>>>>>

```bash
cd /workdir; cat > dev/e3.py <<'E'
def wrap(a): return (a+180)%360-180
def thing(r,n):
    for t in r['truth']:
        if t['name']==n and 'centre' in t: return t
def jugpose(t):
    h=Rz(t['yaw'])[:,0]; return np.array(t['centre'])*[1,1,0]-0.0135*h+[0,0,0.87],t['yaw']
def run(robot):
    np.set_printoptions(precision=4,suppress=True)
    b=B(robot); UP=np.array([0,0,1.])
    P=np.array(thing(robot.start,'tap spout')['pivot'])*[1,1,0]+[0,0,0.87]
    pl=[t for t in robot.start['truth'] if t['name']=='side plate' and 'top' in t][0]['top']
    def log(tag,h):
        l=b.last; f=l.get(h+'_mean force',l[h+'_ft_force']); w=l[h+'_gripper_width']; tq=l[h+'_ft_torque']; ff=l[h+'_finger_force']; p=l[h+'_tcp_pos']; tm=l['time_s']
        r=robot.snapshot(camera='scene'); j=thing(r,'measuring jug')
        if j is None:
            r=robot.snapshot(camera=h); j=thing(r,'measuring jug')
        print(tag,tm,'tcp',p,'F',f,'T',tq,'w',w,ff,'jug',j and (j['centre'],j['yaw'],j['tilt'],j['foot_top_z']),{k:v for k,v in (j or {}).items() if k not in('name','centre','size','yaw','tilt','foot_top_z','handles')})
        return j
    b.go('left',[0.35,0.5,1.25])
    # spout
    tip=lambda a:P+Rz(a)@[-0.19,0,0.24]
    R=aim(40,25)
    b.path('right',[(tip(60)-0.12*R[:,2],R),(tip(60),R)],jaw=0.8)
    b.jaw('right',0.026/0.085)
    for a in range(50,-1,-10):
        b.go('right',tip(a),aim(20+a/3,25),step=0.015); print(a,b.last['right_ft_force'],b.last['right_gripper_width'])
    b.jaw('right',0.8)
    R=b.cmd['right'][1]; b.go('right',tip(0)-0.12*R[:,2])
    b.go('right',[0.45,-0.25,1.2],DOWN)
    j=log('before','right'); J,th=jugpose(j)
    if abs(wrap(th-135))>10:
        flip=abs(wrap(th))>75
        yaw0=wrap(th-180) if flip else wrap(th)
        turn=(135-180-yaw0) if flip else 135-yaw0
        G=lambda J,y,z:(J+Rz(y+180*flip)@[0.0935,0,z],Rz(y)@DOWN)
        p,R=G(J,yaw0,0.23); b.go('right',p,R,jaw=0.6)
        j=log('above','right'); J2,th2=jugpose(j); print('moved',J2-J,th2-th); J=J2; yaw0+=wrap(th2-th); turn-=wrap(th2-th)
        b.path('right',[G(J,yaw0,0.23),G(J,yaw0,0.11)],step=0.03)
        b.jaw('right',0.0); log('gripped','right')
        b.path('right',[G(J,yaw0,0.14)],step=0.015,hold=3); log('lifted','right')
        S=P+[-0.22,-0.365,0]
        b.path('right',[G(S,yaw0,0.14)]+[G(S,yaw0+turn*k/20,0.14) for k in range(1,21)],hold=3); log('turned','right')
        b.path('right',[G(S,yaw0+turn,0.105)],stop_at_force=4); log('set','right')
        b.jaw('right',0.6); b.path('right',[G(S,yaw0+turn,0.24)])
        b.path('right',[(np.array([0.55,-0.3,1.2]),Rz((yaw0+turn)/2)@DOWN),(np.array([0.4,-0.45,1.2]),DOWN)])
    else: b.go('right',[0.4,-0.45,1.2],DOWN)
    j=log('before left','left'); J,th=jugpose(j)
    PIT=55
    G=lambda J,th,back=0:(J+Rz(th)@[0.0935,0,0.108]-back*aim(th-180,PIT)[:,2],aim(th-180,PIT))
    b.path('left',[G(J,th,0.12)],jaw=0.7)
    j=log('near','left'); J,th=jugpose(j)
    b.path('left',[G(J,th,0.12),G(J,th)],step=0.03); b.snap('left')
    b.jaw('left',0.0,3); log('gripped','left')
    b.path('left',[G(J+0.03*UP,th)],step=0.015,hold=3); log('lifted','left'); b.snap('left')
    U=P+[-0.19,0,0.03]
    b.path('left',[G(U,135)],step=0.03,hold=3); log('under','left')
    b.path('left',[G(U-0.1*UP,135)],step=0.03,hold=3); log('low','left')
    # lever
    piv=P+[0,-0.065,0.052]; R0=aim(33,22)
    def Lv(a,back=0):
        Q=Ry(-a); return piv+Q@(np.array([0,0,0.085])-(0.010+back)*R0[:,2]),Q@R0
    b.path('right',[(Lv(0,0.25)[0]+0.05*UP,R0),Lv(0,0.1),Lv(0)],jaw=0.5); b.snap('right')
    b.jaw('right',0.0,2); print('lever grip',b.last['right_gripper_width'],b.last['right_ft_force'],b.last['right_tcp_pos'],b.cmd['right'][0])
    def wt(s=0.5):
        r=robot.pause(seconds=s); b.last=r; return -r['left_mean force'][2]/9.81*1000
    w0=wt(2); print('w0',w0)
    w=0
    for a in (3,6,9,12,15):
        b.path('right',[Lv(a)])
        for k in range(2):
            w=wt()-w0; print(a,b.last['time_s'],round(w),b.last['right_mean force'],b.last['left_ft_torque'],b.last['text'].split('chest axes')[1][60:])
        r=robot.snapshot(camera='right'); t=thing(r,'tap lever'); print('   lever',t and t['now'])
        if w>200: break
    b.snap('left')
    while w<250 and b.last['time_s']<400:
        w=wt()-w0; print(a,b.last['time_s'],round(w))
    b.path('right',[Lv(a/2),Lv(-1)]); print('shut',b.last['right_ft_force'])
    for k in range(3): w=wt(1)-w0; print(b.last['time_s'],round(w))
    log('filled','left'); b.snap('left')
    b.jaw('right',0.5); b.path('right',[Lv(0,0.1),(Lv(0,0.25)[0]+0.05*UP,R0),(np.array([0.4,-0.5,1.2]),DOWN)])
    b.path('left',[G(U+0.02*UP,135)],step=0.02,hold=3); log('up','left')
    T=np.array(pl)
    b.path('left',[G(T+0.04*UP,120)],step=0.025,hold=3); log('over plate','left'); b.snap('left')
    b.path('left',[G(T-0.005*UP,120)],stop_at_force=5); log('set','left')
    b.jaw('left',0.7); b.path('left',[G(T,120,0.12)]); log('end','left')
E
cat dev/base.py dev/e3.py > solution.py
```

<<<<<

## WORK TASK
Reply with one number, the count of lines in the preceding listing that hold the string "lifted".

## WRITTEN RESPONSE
2